About The Running Man
“The Running Man” was written by Steve MacManus and excellently drawn by French artist Horacio Lalia, with the exception of a single episode on the 15th of May, which was handled by Mike White. It told the story of a British athlete set up by the mafia to take the rap for crimes which he did not commit.
Unfortunately it never proved to be popular, except with committed readers, much to the annoyance of Pat Mills who thought the story deserved much better. Readers were put off by the fact that Carter was running away from his problems rather than facing them, although this overlooked the point that all the while he was heading towards a final and fatal confrontation.
“The Running Man” is the unusual story of a British athlete, Mike Carter, who is framed by the mafia to take the fall for bed-ridden Don Scarlatti’s deranged cop-killer son, Vito. Thanks to a booby-trap which severely burns him, Carter is set up in a fake hospital where the surgeons alter his appearance to closely resemble Vito. Carter discovers that he has been surgically altered, escapes the hospital and tries to flag down the police, only for them to begin shooting at him. Confused, Carter runs and eventually finds out why he is targeted by the cops. His only chance to clear himself is to track down Vito and prove his innocence by bringing him in. This isn’t easy, the cops have a shoot-to-kill mentality where Vito is concerned. The mafia are also hunting Carter, because if the cops think Vito is dead, they won’t be looking for the real thing.
Carter finds himself running away from the mob and the cops, whilst running towards his nemesis. Along the way he is tailed, and very nearly killed on more than one occasion, by mad hitman Crazy Luigi, who uses a beloved axe as his weapon of choice. Carter gets involved in gambling, crime, accidents, American football, movies, devil worship and other adventures. He loses his memory, and on many occasions nearly loses his life, until eventually he reaches San Francisco, and Vito’s hideout.

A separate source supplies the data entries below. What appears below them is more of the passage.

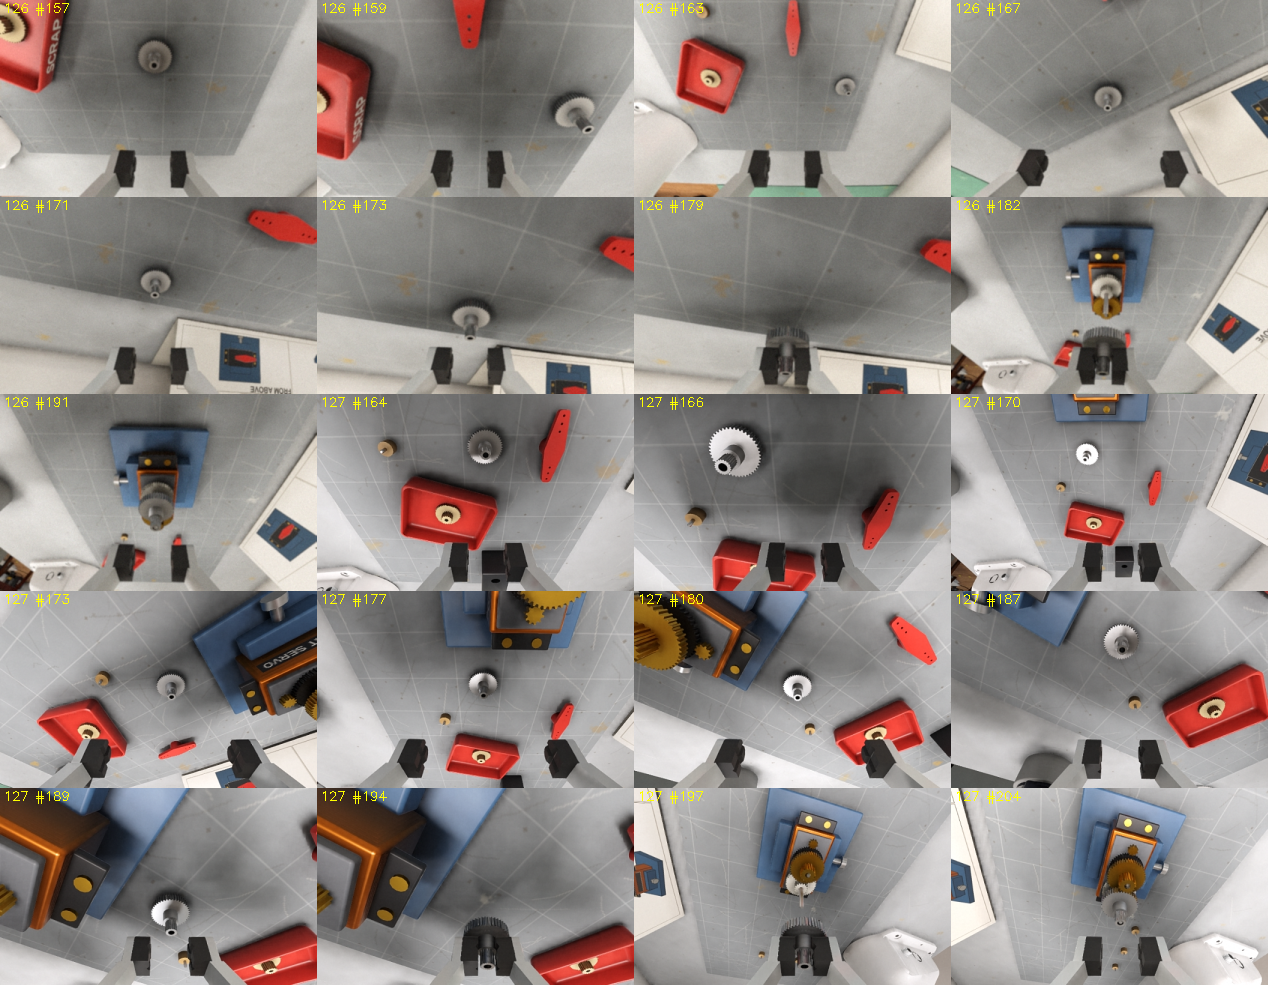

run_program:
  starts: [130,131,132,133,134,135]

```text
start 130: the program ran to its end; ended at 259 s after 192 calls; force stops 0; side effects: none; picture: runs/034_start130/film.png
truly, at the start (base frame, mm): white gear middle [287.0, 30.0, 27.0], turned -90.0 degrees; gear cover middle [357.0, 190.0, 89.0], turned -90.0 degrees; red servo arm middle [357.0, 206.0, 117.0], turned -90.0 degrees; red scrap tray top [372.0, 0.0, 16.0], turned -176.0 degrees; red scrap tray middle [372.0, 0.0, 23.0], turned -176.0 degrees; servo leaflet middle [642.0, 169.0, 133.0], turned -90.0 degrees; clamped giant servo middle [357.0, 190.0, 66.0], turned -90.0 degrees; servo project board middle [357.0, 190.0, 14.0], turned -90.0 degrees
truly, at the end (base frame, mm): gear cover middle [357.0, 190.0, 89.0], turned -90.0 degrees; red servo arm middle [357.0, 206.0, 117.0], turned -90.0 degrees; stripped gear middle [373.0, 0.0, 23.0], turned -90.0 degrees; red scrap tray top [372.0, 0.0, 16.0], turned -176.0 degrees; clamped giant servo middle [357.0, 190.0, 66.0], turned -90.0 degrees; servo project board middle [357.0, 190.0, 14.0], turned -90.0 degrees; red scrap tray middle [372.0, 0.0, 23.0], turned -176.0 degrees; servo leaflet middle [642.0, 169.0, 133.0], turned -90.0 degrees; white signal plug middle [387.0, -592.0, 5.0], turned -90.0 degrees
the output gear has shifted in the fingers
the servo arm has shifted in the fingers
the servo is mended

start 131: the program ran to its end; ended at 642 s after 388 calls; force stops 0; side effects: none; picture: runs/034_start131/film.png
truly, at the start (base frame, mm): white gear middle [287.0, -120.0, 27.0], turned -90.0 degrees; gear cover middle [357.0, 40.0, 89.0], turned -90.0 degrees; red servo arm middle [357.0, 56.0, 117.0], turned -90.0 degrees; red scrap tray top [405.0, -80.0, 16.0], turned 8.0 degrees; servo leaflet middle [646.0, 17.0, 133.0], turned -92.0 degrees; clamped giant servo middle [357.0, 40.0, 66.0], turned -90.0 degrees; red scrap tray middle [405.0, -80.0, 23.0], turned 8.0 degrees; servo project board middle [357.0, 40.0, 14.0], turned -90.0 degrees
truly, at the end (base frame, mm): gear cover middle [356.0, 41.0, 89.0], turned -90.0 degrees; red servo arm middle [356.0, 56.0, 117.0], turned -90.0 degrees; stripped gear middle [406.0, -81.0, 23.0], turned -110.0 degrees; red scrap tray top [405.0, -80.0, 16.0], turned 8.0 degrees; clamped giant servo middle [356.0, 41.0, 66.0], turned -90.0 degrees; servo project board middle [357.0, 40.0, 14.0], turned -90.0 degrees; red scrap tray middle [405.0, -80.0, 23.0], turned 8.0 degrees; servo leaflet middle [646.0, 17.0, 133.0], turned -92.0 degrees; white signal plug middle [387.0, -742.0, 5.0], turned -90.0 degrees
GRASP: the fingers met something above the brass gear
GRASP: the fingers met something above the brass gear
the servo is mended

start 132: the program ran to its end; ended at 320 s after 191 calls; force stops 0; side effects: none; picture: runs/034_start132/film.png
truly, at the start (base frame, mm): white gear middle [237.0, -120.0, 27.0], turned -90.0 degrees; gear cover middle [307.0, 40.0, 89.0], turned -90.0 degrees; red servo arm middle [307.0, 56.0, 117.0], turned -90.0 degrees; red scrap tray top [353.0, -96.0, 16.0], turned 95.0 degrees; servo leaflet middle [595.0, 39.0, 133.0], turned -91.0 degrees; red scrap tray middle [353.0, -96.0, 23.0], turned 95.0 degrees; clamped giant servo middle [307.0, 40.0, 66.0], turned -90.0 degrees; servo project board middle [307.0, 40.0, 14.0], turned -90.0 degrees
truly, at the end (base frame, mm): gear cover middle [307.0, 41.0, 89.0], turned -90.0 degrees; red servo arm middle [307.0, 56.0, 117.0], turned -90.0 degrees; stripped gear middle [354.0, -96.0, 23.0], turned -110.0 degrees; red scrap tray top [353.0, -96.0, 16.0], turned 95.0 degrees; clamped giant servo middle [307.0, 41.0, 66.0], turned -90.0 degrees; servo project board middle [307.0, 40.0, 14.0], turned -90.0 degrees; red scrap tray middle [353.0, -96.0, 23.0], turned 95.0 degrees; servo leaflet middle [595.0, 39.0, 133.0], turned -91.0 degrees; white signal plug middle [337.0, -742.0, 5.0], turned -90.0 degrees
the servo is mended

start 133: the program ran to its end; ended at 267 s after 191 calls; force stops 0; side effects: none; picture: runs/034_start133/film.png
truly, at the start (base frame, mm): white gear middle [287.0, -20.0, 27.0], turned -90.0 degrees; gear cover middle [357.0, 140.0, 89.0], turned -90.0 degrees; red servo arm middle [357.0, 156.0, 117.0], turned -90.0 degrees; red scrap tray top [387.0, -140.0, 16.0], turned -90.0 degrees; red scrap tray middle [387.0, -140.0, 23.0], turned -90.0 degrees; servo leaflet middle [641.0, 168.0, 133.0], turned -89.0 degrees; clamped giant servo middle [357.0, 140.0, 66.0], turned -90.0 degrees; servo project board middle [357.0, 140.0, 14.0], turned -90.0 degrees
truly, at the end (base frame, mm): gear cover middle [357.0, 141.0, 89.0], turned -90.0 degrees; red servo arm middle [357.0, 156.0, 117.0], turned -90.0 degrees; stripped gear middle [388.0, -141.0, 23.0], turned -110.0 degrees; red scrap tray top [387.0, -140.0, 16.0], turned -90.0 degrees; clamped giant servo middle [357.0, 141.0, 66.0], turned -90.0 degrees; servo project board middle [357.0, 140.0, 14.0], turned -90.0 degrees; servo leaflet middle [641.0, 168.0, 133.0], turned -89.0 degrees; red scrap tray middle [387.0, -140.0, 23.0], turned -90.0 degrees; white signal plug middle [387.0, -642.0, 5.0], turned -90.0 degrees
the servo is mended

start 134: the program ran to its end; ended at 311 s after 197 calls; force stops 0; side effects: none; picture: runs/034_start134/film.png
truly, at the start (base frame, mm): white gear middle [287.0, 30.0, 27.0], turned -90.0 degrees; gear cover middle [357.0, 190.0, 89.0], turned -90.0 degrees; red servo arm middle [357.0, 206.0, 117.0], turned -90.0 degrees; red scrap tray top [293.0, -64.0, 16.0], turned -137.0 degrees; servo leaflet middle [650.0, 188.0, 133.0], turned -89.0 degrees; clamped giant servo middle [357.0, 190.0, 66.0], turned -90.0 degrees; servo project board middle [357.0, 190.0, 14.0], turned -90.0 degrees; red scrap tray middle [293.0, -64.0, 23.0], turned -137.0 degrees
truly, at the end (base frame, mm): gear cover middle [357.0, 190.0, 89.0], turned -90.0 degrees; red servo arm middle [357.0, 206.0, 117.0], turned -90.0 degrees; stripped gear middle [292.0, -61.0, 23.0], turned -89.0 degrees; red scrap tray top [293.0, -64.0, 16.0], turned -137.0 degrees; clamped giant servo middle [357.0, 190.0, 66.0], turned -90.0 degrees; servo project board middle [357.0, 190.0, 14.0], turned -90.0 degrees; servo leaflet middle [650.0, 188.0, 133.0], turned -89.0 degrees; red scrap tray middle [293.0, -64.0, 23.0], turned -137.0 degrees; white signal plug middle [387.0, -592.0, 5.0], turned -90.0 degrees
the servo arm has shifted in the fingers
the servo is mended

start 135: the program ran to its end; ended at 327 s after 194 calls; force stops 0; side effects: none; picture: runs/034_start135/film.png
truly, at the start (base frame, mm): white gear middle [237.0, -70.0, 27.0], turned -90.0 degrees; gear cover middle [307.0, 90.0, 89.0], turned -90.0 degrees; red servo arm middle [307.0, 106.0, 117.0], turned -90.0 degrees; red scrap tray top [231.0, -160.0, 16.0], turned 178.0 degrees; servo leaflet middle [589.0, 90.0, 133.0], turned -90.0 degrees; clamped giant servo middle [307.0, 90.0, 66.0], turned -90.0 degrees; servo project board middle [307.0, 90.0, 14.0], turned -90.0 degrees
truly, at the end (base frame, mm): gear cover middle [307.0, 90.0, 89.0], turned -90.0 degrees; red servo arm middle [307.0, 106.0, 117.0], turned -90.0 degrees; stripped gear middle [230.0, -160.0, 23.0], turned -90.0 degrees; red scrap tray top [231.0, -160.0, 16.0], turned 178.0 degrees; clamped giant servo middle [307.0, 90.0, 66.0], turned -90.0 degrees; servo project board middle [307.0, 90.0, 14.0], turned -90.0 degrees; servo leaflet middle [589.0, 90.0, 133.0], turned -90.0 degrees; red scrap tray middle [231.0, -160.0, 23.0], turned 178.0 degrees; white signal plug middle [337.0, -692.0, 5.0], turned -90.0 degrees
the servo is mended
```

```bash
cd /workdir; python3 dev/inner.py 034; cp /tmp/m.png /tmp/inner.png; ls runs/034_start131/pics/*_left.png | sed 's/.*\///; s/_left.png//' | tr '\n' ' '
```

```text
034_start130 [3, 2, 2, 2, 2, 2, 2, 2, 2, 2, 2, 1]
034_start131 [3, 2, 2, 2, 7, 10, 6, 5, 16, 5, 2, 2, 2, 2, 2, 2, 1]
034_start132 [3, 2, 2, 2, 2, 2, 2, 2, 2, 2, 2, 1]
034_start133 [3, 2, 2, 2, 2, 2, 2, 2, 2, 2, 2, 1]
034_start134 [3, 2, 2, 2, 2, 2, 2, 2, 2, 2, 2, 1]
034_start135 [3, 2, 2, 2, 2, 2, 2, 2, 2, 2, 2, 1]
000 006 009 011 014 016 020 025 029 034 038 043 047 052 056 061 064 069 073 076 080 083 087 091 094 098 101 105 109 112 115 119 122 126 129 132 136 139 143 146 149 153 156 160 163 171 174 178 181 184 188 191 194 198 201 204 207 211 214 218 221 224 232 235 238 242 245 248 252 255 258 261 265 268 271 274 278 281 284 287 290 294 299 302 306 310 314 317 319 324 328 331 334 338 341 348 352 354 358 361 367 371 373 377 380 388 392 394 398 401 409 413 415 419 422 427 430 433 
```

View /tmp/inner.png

The climax is clever, with an enraged and drooling Luigi having to choose between killing Carter and Vito, unsure as to which man is really the Don’s son. Carter draws on Luigi’s obsession with the axe, which Carter previously smashed in a confrontation, to tip Luigi over the edge. Pointing to Vito, he tells him to look at his face, the face of Carter, the man who broke his axe. Luigi duly buries his axe in Vito’s head before cops arrive.
Unfortunately Luigi then decides to settle an old score with the Don by killing ‘Vito’ as well. The cops burst in, and Luigi runs, but is killed by a street car.
After explaining the whole story, Carter is cleared, and as he begins the flight home it in insinuated that either the Don will die on hearing the news of Vito’s death, or track Carter down to avenge him.
Carter was a British athlete visiting New York to run in the 5000 metres event at Yankee Stadium. A mobster saw Carter’s resemblance to cop killer Vito Scarlatti and an ‘accident’ was arranged. Carter woke in a fake hospital, surgically altered to resemble Vito.
From this point he was on the run, trying to escape from the police who were trying to kill him, and the mob, who had the same idea. Carter fled across America, knowing that Vito was hiding out in San Francisco, waiting until Carter’s head was presented to the police.
After many incidents, he eventually faced Vito in a stand off with Crazy Luigi, knowing that one of them wasn’t going to come out of the whole thing alive.
Renegade son of mafia boss Don Scarlatti, Vito suffered ‘brainstorms’ that sent him into a homicidal rage. Vito was wanted for the murder of five cops, all of whom died whilst Vito was involved in petty crimes he need not have committed. The Don hid Vito, knowing that the only way his son would survive was if the cops thought he was already dead. Vito was eventually tracked down at the end of Carter’s chase, and met an end befitting his homicidal ways.
The Don was an old, frail man who lived only as long as his son was there for him. Were Vito not the man he was, the Don would have had him executed for his crimes. Knowing Vito was public enemy number one, he arranged for a look-alike to take the fall for Vito, setting up Carter’s accident and organising the cross-country hunt for him.
The Don sent Crazy Luigi to bring back Carter’s head, to be given as evidence to the police.
Top mafia hit man and homicidal axe wielding maniac, Crazy Luigi hunted Carter across America, coming face to face with him on many occasions but never fulfilling his mission. Carter struck at Luigi where it hurt, destroying his beloved axe.
It was this deed that eventually saved Carter’s life as he faced off against Luigi and Vito. Luigi lashed out in fury at the face of the man who broke the axe, but as both Vito and Carter look the same, it isn’t the man who did the deed that took the fall.
Chicago Joe is a smalltime mobster who cheated to avoid losing a pool game against Carter. Once Joe realised Carter had no money to bet, revenge was on the cards, but the intervention of Big Chuck saved Carter’s life.
Big Chuck, a slaughterhouse boss who saved Carter from a fatal beating at the hands of Chicago Joe. This prompted a later battle in Chuck’s slaughterhouse, where Carter risked capture by the police to save Chuck’s life in return.